Opposition leader Hakainde Hichilema secured a stunning landslide victory over incumbent Edgar Lungu in Zambia’s presidential election, results showed on Monday.

The electoral commission said Hichilema got 2,810,777 votes against Lungu’s 1,814,201, with all but one of the 156 constituencies counted.

“I, therefore, declare that the said Hichilema to be president of Zambia,” Electoral Commission Chairman, Esau Chulu, said in a packed results centre in the capital Lusaka.

That would make the third time that power has shifted peacefully from a ruling party to the opposition since the Southern African country’s independence from Britain in 1964.

Across Zambia, celebrations broke out in the streets as Hichilema’s supporters wearing the red and yellow of his United Party for National Development (UPND) danced and sang, while drivers honked their horns.

Zambians celebrate the opposition victory in the streets of Lusaka (C) CNN

Celebrations could be short-lived, however: Zambia is in dire financial straits and it became the continent’s first pandemic-era sovereign default in November after failing to keep up with its international debt payments. 

That was owing to an explosive mix of depressed commodity prices – which had pushed Zambia into recession well before the pandemic – and a brutal slowdown in economic activity caused by the pandemic itself.

Hichilema, 59, a former CEO at an accounting firm before entering politics, now faces the task of trying to revive Zambia’s fortunes. The economy has been buoyed only slightly by more favorable copper prices – now hovering around decade highs, driven partly by the boom in electric cars.

Last year, Zambia, Africa’s second-biggest copper miner, produced a record output of the metal.

International Monetary Fund support is on hold until after the vote, as is a debt restructuring plan seen as an early test for a new global plan aimed at easing the burden of poor countries. 
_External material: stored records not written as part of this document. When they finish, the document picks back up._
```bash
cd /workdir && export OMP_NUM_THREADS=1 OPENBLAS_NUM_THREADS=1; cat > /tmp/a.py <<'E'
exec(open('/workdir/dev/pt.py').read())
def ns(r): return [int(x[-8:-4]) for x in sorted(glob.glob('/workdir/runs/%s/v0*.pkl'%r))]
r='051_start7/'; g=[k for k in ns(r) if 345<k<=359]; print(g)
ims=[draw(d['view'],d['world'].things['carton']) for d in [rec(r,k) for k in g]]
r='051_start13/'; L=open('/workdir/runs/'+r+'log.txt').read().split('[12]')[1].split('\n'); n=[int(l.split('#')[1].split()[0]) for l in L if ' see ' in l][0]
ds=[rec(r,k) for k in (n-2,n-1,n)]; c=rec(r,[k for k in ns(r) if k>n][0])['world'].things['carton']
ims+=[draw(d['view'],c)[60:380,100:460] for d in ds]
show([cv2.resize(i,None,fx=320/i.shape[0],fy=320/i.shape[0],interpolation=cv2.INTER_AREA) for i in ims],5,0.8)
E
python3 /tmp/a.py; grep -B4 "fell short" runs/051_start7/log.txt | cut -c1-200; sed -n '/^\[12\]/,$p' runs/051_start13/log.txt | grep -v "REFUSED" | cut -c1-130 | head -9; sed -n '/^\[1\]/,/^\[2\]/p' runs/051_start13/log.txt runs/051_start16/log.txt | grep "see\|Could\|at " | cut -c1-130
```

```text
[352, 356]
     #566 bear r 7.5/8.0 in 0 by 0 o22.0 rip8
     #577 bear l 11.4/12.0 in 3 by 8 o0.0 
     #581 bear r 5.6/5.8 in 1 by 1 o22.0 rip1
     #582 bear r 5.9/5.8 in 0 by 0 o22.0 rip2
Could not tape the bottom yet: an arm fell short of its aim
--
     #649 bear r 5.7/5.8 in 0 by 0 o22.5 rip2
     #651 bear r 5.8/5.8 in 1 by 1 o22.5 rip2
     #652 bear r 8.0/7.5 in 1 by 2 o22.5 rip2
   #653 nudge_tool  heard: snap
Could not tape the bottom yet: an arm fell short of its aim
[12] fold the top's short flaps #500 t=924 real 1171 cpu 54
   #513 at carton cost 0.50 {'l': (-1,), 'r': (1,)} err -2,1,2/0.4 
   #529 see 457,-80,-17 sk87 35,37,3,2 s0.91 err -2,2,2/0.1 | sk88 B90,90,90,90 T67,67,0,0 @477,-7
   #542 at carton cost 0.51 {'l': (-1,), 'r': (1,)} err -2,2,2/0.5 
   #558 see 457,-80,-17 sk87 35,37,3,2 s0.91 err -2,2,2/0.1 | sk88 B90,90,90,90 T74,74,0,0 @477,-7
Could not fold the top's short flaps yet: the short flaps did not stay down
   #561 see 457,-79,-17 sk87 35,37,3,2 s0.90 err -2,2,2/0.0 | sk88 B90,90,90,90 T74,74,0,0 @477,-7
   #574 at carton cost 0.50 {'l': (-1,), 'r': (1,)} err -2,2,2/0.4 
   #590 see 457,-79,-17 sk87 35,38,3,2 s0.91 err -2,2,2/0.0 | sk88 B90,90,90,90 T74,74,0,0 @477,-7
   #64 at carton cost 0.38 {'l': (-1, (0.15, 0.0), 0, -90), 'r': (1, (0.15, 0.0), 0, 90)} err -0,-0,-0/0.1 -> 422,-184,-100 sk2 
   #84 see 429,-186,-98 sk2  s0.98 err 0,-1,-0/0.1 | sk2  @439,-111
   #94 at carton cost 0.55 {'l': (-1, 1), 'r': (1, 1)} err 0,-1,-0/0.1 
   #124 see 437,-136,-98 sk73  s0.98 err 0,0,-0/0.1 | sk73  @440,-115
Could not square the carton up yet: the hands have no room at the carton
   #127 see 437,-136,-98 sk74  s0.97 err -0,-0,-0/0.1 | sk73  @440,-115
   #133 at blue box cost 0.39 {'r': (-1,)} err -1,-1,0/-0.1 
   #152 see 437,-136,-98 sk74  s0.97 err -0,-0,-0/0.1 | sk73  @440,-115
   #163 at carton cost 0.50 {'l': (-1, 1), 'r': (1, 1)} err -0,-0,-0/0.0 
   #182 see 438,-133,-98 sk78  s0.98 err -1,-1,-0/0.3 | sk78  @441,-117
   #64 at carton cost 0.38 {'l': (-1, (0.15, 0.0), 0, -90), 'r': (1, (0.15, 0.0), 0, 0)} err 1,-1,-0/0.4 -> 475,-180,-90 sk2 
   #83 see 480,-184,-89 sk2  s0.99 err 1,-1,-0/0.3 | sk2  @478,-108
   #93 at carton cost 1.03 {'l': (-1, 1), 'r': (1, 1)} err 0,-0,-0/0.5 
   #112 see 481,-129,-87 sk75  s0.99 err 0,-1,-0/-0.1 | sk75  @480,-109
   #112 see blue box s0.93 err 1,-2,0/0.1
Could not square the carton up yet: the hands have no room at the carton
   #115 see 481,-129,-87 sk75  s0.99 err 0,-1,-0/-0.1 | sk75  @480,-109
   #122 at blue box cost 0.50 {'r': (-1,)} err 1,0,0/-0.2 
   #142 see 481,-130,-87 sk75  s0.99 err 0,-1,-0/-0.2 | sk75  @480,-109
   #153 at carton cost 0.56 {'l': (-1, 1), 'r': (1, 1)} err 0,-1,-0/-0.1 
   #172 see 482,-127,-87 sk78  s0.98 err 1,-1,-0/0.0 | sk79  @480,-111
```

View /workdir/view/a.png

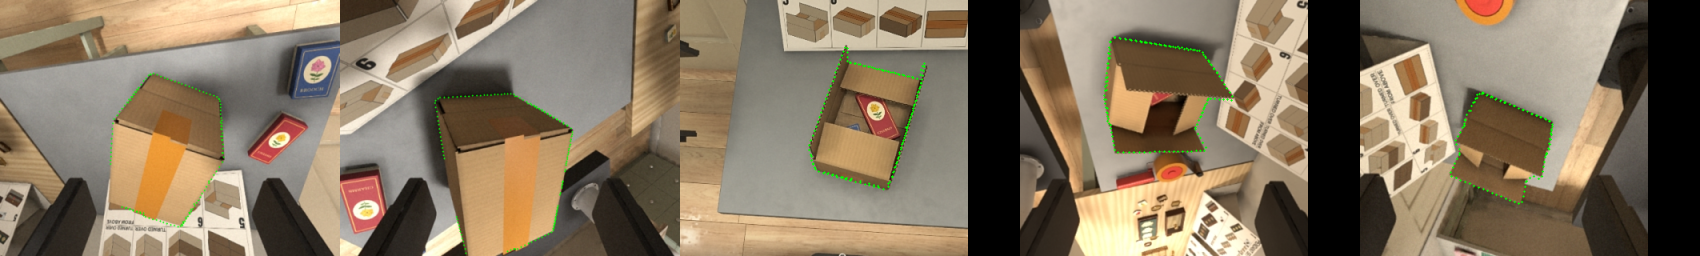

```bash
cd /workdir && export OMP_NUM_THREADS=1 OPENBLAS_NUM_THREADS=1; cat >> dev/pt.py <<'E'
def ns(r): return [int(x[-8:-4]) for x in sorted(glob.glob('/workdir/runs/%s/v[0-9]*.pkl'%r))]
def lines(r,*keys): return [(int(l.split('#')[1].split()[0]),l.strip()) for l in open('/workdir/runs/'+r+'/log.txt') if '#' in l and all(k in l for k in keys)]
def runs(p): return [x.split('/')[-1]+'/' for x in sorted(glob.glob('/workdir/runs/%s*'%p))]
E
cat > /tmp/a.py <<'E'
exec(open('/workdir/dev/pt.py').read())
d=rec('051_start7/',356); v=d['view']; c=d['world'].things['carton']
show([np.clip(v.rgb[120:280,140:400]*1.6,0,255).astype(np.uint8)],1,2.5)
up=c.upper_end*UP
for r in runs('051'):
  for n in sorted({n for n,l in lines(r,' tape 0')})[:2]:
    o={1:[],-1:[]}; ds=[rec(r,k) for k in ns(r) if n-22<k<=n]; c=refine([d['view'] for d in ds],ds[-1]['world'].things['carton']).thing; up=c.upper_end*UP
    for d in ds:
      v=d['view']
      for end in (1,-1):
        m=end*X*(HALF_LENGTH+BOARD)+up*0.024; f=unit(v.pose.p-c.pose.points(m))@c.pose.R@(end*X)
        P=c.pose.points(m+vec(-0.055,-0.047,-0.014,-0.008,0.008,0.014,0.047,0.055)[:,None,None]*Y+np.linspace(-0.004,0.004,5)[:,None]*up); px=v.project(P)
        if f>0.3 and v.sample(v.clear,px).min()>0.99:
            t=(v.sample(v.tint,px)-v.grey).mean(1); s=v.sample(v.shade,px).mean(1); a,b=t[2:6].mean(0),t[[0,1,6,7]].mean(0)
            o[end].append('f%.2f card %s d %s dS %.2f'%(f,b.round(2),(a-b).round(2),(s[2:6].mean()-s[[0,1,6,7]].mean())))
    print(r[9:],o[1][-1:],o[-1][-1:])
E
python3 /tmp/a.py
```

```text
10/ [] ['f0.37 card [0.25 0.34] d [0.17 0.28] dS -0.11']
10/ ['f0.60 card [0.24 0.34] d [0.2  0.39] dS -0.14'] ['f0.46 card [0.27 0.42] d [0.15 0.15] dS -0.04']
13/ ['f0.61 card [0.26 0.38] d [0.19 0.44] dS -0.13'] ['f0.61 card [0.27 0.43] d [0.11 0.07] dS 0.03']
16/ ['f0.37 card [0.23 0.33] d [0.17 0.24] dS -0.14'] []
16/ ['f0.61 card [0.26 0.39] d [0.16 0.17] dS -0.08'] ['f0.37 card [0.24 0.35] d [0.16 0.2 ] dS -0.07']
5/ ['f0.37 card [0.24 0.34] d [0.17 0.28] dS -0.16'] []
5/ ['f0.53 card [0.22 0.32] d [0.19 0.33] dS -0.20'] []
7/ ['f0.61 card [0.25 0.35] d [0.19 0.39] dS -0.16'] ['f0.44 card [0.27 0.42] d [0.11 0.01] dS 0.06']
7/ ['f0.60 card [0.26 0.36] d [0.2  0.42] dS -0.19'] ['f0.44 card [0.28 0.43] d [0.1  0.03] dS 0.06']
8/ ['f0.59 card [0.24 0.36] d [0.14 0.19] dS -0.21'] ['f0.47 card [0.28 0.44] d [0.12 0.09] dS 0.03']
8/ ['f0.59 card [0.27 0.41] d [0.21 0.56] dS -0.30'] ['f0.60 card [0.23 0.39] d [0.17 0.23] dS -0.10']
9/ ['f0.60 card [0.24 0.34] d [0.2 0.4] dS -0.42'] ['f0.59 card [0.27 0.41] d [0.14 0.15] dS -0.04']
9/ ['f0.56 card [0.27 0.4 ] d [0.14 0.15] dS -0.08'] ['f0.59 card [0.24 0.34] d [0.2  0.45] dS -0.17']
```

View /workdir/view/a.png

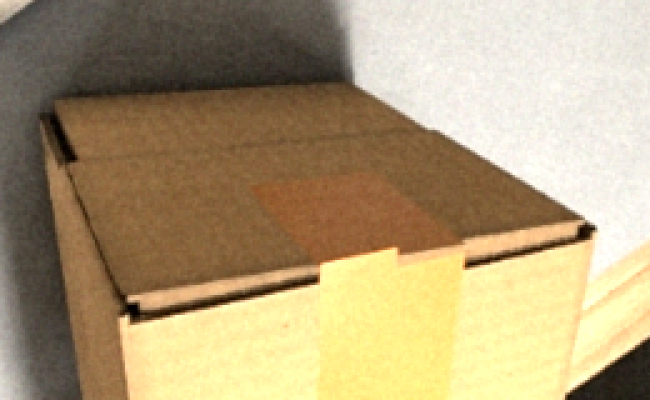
Lungu, 64, conceded defeat Monday and committed to handing power over peacefully. In a brief televised national address, he congratulated President-elect Hakainde Hichilema and expressed the wish to see a strong Zambia emerge from the elections.

“I want to thank the Zambian people for giving me the opportunity to be president. I will forever cherish and appreciate the authority you vested in me.

“All I ever wanted to do was to serve my country to the best of my abilities. Together with you, we did score in many areas.

“We held our general elections on Thursday and the Electoral Commission of Zambia (ECZ) has released the final results. Based on the ECZ results, I will comply with the constitutional provisions for peaceful transition of power.

“I would therefore congratulate my brother the president-elect, his excellency Mr. Hakainde Hichilema for becoming the seventh republican president,” he said.

Hichilema’s win reverses a narrow loss in 2016 presidential election against Lungu.

Zambia’s President-elect Hakainde Hichilema poised to take up the daunting task of economic revival (C) Al Jazeera

Going into the general election, both Hichilema and Lungu were confident of a resounding victory, Hichilema said he was expecting at least 4.7 million people to vote for him in his promise to ‘fix’ the country. Lungu, on the other hand, said he was going to win by at least 500,000 votes.